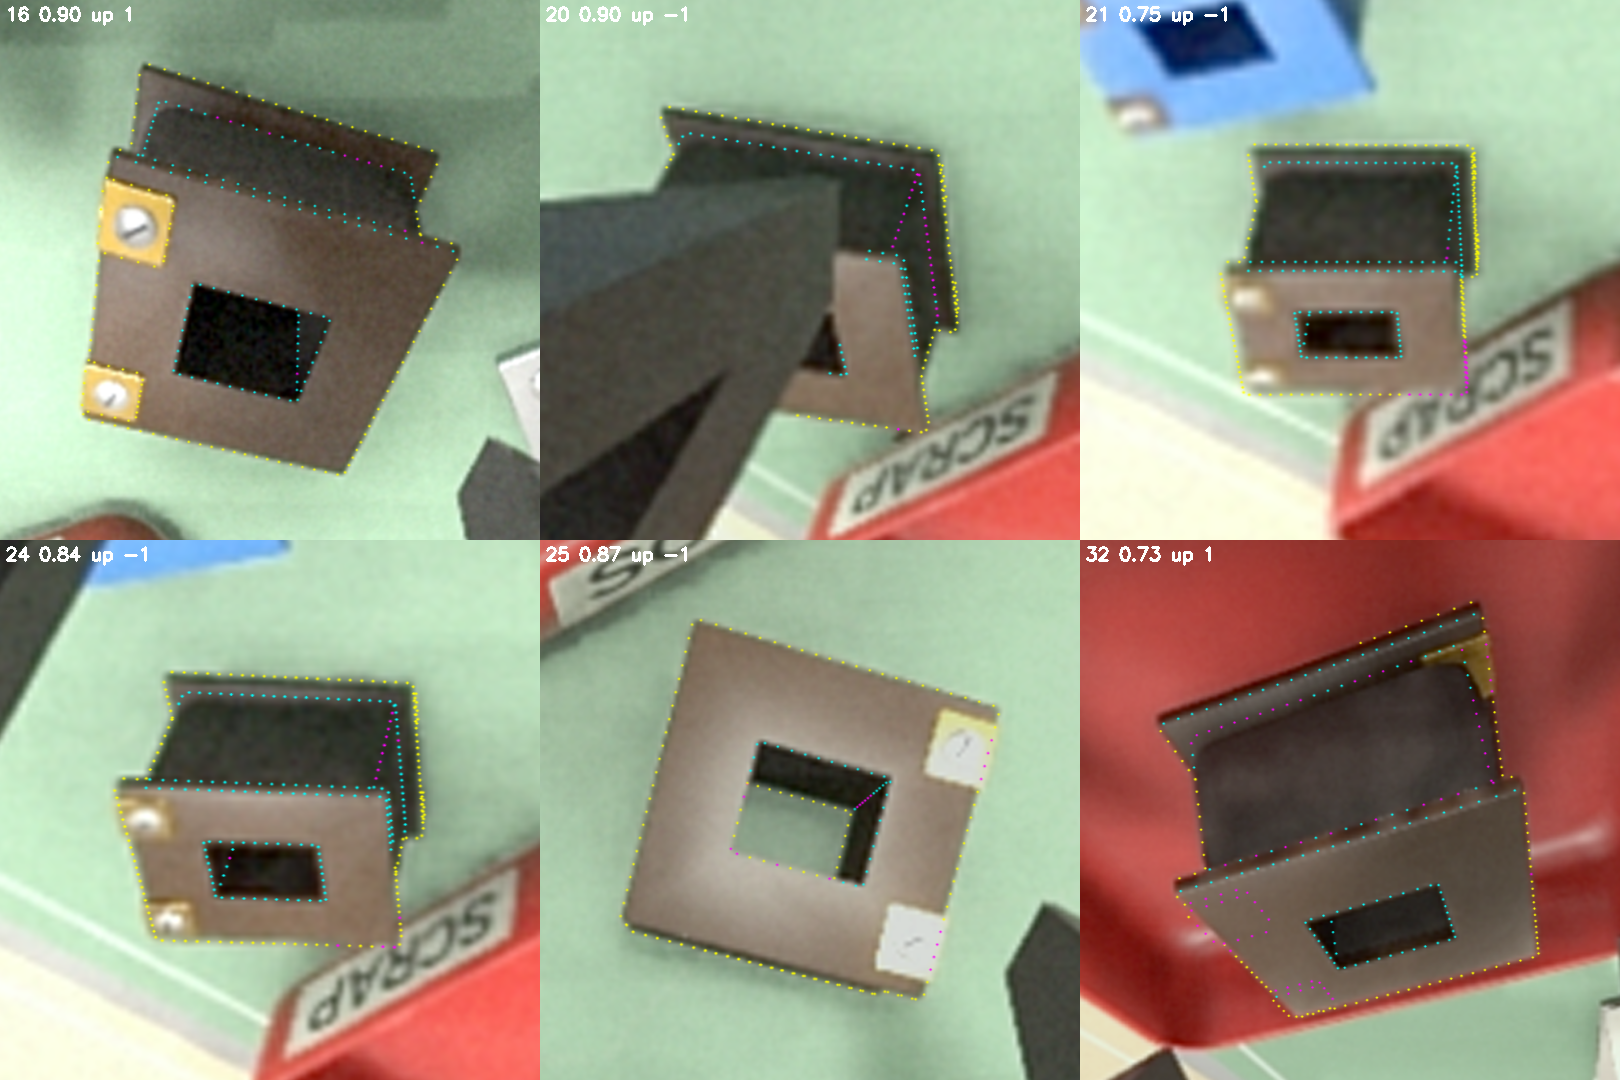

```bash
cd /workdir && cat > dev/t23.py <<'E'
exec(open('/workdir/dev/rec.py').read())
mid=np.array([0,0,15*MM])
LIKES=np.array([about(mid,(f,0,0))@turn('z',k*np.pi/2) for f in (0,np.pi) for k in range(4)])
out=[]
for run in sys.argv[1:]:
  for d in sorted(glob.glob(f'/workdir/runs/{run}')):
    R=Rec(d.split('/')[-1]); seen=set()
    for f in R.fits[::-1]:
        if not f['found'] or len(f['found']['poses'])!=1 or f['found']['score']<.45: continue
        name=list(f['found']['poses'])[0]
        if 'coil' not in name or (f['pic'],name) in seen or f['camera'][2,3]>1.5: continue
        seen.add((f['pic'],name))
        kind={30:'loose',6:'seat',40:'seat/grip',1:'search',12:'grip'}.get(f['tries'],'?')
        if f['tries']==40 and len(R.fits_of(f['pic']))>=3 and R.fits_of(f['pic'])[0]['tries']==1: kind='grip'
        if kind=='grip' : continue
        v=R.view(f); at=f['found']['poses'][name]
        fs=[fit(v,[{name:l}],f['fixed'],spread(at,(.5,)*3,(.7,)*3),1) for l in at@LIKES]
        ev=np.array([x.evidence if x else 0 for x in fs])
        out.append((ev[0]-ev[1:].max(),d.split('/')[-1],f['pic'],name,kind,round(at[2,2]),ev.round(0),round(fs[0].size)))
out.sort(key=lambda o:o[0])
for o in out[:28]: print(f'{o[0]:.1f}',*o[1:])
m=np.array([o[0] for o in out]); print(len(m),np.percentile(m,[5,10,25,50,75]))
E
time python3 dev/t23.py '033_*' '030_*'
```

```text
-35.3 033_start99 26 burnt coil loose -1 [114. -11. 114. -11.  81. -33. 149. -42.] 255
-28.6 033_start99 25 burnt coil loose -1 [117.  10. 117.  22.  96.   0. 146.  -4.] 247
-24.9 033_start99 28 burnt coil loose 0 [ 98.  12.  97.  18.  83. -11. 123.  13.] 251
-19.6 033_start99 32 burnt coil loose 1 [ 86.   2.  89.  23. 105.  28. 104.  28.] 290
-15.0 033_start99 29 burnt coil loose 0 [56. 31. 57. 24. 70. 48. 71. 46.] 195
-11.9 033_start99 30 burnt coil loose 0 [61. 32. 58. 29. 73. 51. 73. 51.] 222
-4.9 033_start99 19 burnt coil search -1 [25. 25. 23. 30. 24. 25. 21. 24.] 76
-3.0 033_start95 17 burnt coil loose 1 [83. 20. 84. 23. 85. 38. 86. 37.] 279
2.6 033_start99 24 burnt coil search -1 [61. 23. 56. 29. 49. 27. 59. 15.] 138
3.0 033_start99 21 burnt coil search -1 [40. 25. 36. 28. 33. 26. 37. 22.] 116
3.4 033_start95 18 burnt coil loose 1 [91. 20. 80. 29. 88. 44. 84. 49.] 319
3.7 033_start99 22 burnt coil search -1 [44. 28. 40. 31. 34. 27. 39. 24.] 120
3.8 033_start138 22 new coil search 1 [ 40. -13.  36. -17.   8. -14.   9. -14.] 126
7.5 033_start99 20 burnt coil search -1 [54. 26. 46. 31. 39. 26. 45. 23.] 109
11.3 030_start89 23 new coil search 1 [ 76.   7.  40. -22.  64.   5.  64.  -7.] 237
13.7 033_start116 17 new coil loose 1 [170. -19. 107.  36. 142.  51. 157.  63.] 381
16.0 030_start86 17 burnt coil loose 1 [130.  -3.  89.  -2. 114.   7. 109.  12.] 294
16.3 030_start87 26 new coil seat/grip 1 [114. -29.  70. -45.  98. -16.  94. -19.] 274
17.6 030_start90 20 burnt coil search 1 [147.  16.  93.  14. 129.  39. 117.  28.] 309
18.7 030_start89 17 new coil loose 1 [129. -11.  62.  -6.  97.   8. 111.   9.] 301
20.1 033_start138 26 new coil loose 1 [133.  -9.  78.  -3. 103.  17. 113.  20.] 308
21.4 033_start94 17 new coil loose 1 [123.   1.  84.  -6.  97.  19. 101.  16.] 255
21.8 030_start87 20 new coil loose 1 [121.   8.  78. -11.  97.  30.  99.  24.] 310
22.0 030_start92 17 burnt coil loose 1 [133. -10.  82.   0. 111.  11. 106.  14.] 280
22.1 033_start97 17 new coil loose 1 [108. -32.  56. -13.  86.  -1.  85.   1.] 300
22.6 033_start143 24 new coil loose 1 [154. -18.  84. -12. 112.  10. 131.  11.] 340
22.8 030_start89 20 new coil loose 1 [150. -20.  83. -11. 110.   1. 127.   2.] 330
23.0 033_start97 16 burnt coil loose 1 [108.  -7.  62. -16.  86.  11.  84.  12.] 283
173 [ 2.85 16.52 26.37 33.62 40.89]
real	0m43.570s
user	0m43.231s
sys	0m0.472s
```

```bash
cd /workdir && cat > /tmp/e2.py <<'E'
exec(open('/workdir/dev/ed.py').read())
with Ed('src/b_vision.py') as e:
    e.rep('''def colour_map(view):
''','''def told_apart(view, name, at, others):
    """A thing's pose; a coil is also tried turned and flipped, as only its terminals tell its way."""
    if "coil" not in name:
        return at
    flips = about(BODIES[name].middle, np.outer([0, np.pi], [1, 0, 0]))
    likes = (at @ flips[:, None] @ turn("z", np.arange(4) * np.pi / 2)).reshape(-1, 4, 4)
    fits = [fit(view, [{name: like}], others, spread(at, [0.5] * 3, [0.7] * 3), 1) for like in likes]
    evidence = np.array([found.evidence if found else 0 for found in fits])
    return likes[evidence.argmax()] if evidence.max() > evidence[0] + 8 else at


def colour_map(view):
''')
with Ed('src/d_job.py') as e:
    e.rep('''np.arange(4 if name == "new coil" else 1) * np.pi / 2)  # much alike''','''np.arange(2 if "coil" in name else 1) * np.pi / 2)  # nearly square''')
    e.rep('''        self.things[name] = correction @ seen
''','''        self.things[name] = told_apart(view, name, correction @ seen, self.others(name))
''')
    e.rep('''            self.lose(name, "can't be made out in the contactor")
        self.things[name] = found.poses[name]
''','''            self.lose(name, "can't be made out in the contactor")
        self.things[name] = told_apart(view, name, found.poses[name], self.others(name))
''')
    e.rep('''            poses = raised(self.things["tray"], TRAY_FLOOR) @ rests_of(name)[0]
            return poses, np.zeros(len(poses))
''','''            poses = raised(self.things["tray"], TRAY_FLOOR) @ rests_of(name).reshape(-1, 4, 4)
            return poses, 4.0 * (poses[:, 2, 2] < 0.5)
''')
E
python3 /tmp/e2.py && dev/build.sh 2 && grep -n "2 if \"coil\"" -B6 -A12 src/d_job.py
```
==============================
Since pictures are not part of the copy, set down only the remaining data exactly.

```bash
cd /workdir && cat > dev/t23.py <<'E'
exec(open('/workdir/dev/rec.py').read())
mid=np.array([0,0,15*MM])
LIKES=np.array([about(mid,(f,0,0))@turn('z',k*np.pi/2) for f in (0,np.pi) for k in range(4)])
out=[]
for run in sys.argv[1:]:
  for d in sorted(glob.glob(f'/workdir/runs/{run}')):
    R=Rec(d.split('/')[-1]); seen=set()
    for f in R.fits[::-1]:
        if not f['found'] or len(f['found']['poses'])!=1 or f['found']['score']<.45: continue
        name=list(f['found']['poses'])[0]
        if 'coil' not in name or (f['pic'],name) in seen or f['camera'][2,3]>1.5: continue
        seen.add((f['pic'],name))
        kind={30:'loose',6:'seat',40:'seat/grip',1:'search',12:'grip'}.get(f['tries'],'?')
        if f['tries']==40 and len(R.fits_of(f['pic']))>=3 and R.fits_of(f['pic'])[0]['tries']==1: kind='grip'
        if kind=='grip' : continue
        v=R.view(f); at=f['found']['poses'][name]
        fs=[fit(v,[{name:l}],f['fixed'],spread(at,(.5,)*3,(.7,)*3),1) for l in at@LIKES]
        ev=np.array([x.evidence if x else 0 for x in fs])
        out.append((ev[0]-ev[1:].max(),d.split('/')[-1],f['pic'],name,kind,round(at[2,2]),ev.round(0),round(fs[0].size)))
out.sort(key=lambda o:o[0])
for o in out[:28]: print(f'{o[0]:.1f}',*o[1:])
m=np.array([o[0] for o in out]); print(len(m),np.percentile(m,[5,10,25,50,75]))
E
time python3 dev/t23.py '033_*' '030_*'
```

```text
-35.3 033_start99 26 burnt coil loose -1 [114. -11. 114. -11.  81. -33. 149. -42.] 255
-28.6 033_start99 25 burnt coil loose -1 [117.  10. 117.  22.  96.   0. 146.  -4.] 247
-24.9 033_start99 28 burnt coil loose 0 [ 98.  12.  97.  18.  83. -11. 123.  13.] 251
-19.6 033_start99 32 burnt coil loose 1 [ 86.   2.  89.  23. 105.  28. 104.  28.] 290
-15.0 033_start99 29 burnt coil loose 0 [56. 31. 57. 24. 70. 48. 71. 46.] 195
-11.9 033_start99 30 burnt coil loose 0 [61. 32. 58. 29. 73. 51. 73. 51.] 222
-4.9 033_start99 19 burnt coil search -1 [25. 25. 23. 30. 24. 25. 21. 24.] 76
-3.0 033_start95 17 burnt coil loose 1 [83. 20. 84. 23. 85. 38. 86. 37.] 279
2.6 033_start99 24 burnt coil search -1 [61. 23. 56. 29. 49. 27. 59. 15.] 138
3.0 033_start99 21 burnt coil search -1 [40. 25. 36. 28. 33. 26. 37. 22.] 116
3.4 033_start95 18 burnt coil loose 1 [91. 20. 80. 29. 88. 44. 84. 49.] 319
3.7 033_start99 22 burnt coil search -1 [44. 28. 40. 31. 34. 27. 39. 24.] 120
3.8 033_start138 22 new coil search 1 [ 40. -13.  36. -17.   8. -14.   9. -14.] 126
7.5 033_start99 20 burnt coil search -1 [54. 26. 46. 31. 39. 26. 45. 23.] 109
11.3 030_start89 23 new coil search 1 [ 76.   7.  40. -22.  64.   5.  64.  -7.] 237
13.7 033_start116 17 new coil loose 1 [170. -19. 107.  36. 142.  51. 157.  63.] 381
16.0 030_start86 17 burnt coil loose 1 [130.  -3.  89.  -2. 114.   7. 109.  12.] 294
16.3 030_start87 26 new coil seat/grip 1 [114. -29.  70. -45.  98. -16.  94. -19.] 274
17.6 030_start90 20 burnt coil search 1 [147.  16.  93.  14. 129.  39. 117.  28.] 309
18.7 030_start89 17 new coil loose 1 [129. -11.  62.  -6.  97.   8. 111.   9.] 301
20.1 033_start138 26 new coil loose 1 [133.  -9.  78.  -3. 103.  17. 113.  20.] 308
21.4 033_start94 17 new coil loose 1 [123.   1.  84.  -6.  97.  19. 101.  16.] 255
21.8 030_start87 20 new coil loose 1 [121.   8.  78. -11.  97.  30.  99.  24.] 310
22.0 030_start92 17 burnt coil loose 1 [133. -10.  82.   0. 111.  11. 106.  14.] 280
22.1 033_start97 17 new coil loose 1 [108. -32.  56. -13.  86.  -1.  85.   1.] 300
22.6 033_start143 24 new coil loose 1 [154. -18.  84. -12. 112.  10. 131.  11.] 340
22.8 030_start89 20 new coil loose 1 [150. -20.  83. -11. 110.   1. 127.   2.] 330
23.0 033_start97 16 burnt coil loose 1 [108.  -7.  62. -16.  86.  11.  84.  12.] 283
173 [ 2.85 16.52 26.37 33.62 40.89]
real	0m43.570s
user	0m43.231s
sys	0m0.472s
```

```bash
cd /workdir && cat > /tmp/e2.py <<'E'
exec(open('/workdir/dev/ed.py').read())
with Ed('src/b_vision.py') as e:
    e.rep('''def colour_map(view):
''','''def told_apart(view, name, at, others):
    """A thing's pose; a coil is also tried turned and flipped, as only its terminals tell its way."""
    if "coil" not in name:
        return at
    flips = about(BODIES[name].middle, np.outer([0, np.pi], [1, 0, 0]))
    likes = (at @ flips[:, None] @ turn("z", np.arange(4) * np.pi / 2)).reshape(-1, 4, 4)
    fits = [fit(view, [{name: like}], others, spread(at, [0.5] * 3, [0.7] * 3), 1) for like in likes]
    evidence = np.array([found.evidence if found else 0 for found in fits])
    return likes[evidence.argmax()] if evidence.max() > evidence[0] + 8 else at


def colour_map(view):
''')
with Ed('src/d_job.py') as e:
    e.rep('''np.arange(4 if name == "new coil" else 1) * np.pi / 2)  # much alike''','''np.arange(2 if "coil" in name else 1) * np.pi / 2)  # nearly square''')
    e.rep('''        self.things[name] = correction @ seen
''','''        self.things[name] = told_apart(view, name, correction @ seen, self.others(name))
''')
    e.rep('''            self.lose(name, "can't be made out in the contactor")
        self.things[name] = found.poses[name]
''','''            self.lose(name, "can't be made out in the contactor")
        self.things[name] = told_apart(view, name, found.poses[name], self.others(name))
''')
    e.rep('''            poses = raised(self.things["tray"], TRAY_FLOOR) @ rests_of(name)[0]
            return poses, np.zeros(len(poses))
''','''            poses = raised(self.things["tray"], TRAY_FLOOR) @ rests_of(name).reshape(-1, 4, 4)
            return poses, 4.0 * (poses[:, 2, 2] < 0.5)
''')
E
python3 /tmp/e2.py && dev/build.sh 2 && grep -n "2 if \"coil\"" -B6 -A12 src/d_job.py
```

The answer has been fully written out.